Even with the best of intentions and effort put in, when you are juggling motherhood and a career in the performing arts, some days ARE JUST ABOUT SURVIVAL.
Lack of sleep, no extra help, tantrums (yours and your child’s)…. The list goes on and on and I hear you, I am with you on this reality.
The first few years of motherhood; beat me down and I hardly recognised myself when I said that’s enough, that’s it, I can’t live this way anymore.
Blog in 30 seconds
- If we are merely surviving ALL the time as mothers, performers and women, unpacking why we are here serves us and those we love the most.
- Having boundaries in our lives creates the space needed for thriving.
- A narrative of motherhood that doesn’t support and lift you up, needs questioning.
Why did I find myself here?
- I had no boundaries in my life with things like my phone, people who drained me, my work, my mothering, etc. As a result, my mental health suffered and I was ruled by anxiety and stress.
- I had an ingrained, old narrative of what “motherhood” looked like. I bought into the self-sacrificial version that actually assists no one, not mother or child.
- I forgot to ask for help. I kept living the way I did pre-children, which didn’t serve me as a mother. I had the “I’ll do it. I don’t need help” story on repeat. Totally unhelpful, dangerous, unrealistic and lonely as hell!
- I felt ashamed to say out loud, “I need my performing career as much as I want motherhood”. Even now that one makes me smile and exhale because it took a lot of soul searching to stand up and shout that one. Again, that self-sacrificial way of mothering is a tough narrative to challenge. It can be at the core of many of your self-limiting thoughts. Once I realised that my two greatest dreams COULD harmoniously live alongside one another, it became a dance, not a battle.
- I was utterly weighed down by others’ limitations of their own lives from their own life experience, which had nothing to do with me.
Once I recognised the habits and thoughts that were holding me back, I was able to put boundaries in place. Basically, it helped me get out of survival mode and onto thriving and successfully juggling motherhood and the performing arts.
These days thriving in motherhood and the performing arts for me looks like:
- I am always 100% in my lane, going at my pace and I don’t compare my journey to others.
- I ask for help, all the time. I understand how necessary it is for me to have a break and recharge my batteries. Things like my work, massages, seeing friends, baths, hobbies etc.

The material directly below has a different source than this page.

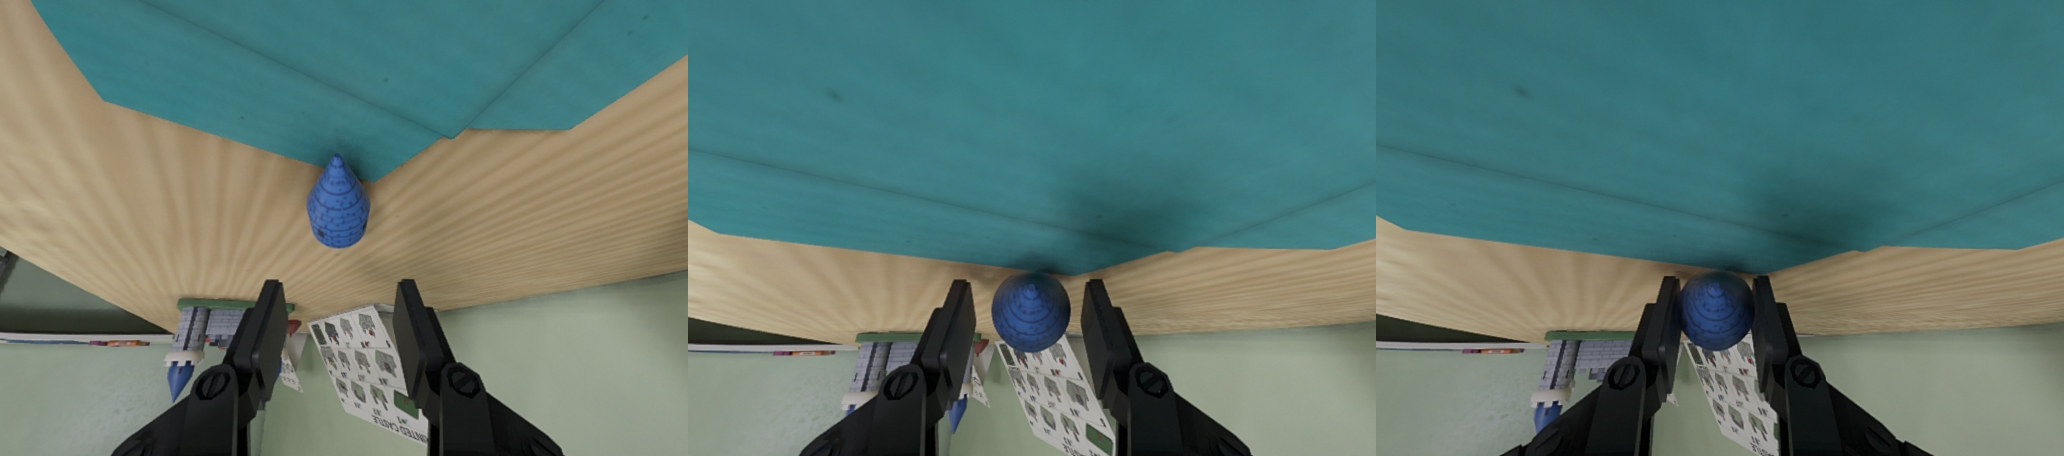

- I really studied the model of motherhood we are still being presented with and all its shortcomings and thought “not for me”.
- I became very strict with my time and how and who I spend it with.
- Today I surround myself with people who lift me up (and I do them too). I exercise boundaries around those who don’t.
- I got clear on whose voice was in my head at all times. What was my voice and what had been said to me that I carried around as a truth, but wasn’t based in reality or didn’t serve me moving forward?
If just one of the many points I have outlined here; serves you in moving towards a more positive way of living, then my job is done.
I believe in the power of thriving as mothers, as performers and as women. Remember that if we don’t fill our own cups first, we are serving the people we love and cherish the most; from an empty cup. In the short and long term nobody wins.
So here’s to doing the difficult work that is often needed to truly harness all your power and capabilities.
I am alongside you every step of the way, with so much respect.